According to the blockchain analytics firm CryptoQuant, coin addresses depositing stablecoins on derivative exchanges hit a new all-time high (ATH). This spike comes as the U.S. consumer price index (CPI) volatility rose only 0.1% in November, which was around 0.4% in the month before.

According to CryptoQuant’s analyst Woo Minkyu, “it would be indicating that buying pressure is getting stronger than ever OR more investors are getting involved in derivative trades.”

Furthermore, Federal Reserve (FED) chairman Jerome Powell mentioned another rate hike of 50 basis points (bps) in the Fed’s eighth and final meeting this year.
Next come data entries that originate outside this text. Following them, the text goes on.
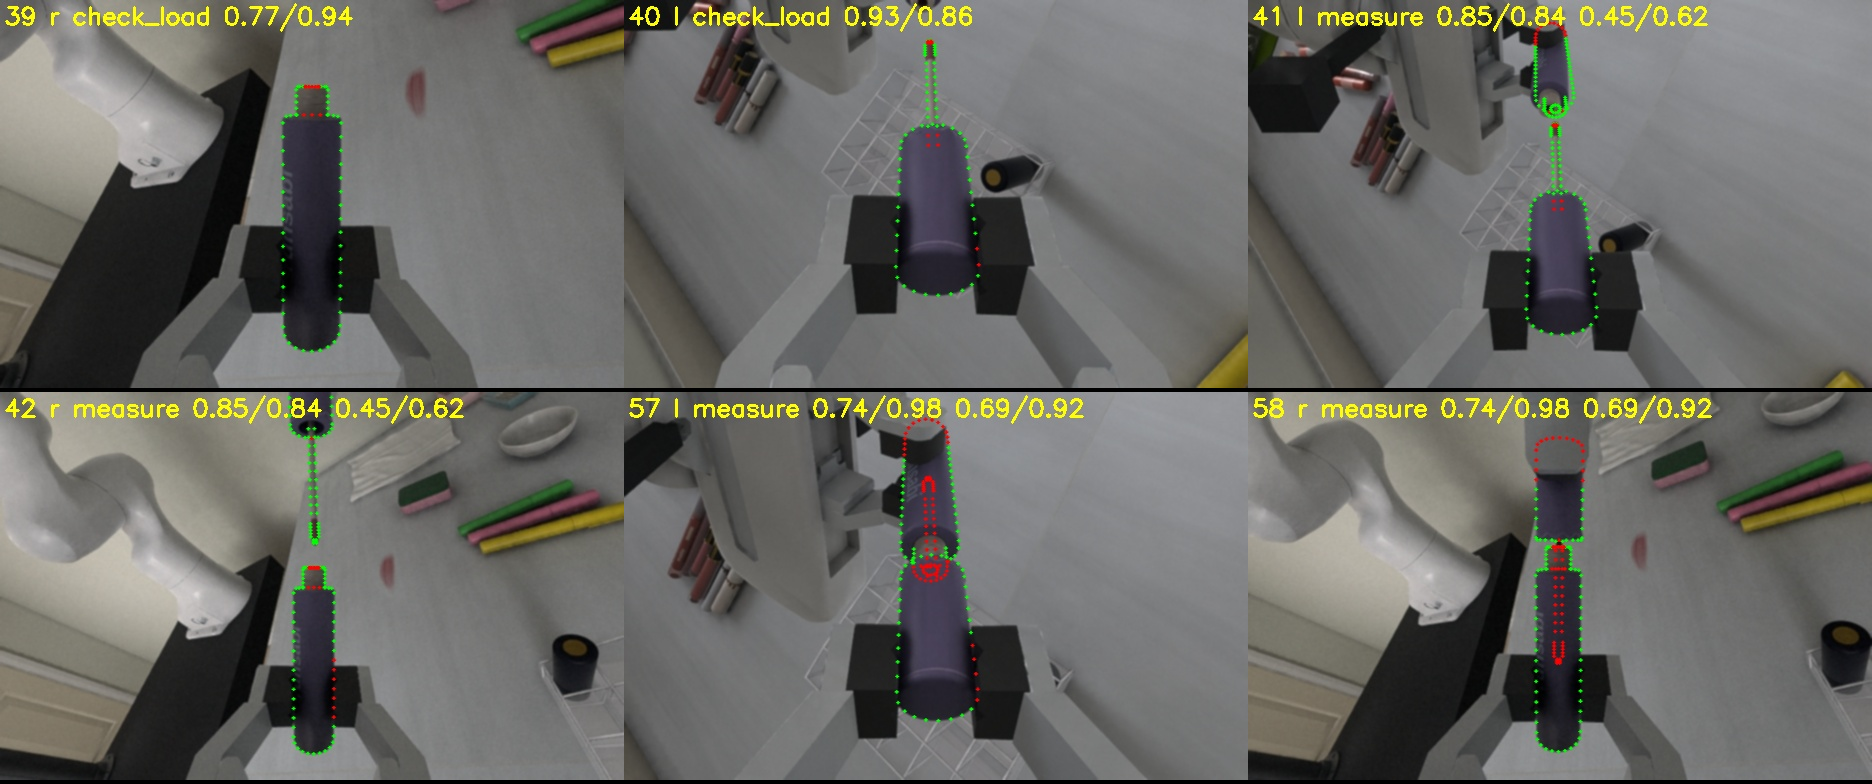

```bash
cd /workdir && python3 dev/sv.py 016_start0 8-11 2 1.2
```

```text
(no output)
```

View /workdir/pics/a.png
“The ultimate level of rates will need to be somewhat higher than thought at the time of the September meeting in the summary of economic projections.”

Fed Chair Jerome Powell

Federal Open Market Committee (FOMC) meetings have, regularly, triggered bear financial and crypto markets in the past. Nonetheless, FOMC’s latest meeting — on Dec. 13 and 14 — according to CryptoQuant analyst Nino, made the prices crash again. 

After the meeting, the global crypto market cap dropped to the $806 billion mark, at the time of writing, from around $870 billion at the time of the FOMC gathering, according to data provided by CoinMarketCap (CMC).

On the other hand, Nino found that the Long Term Holder (LTH) Spent Output Profit Ratio (SOPR) has increased despite all the uncertainty. This means that long-term bitcoin (BTC) holders — with a lifespan of more than 155 days — have sold their assets and made profits.

Bitcoin is currently trading at $16,748, down by roughly two percent in the past 7 days.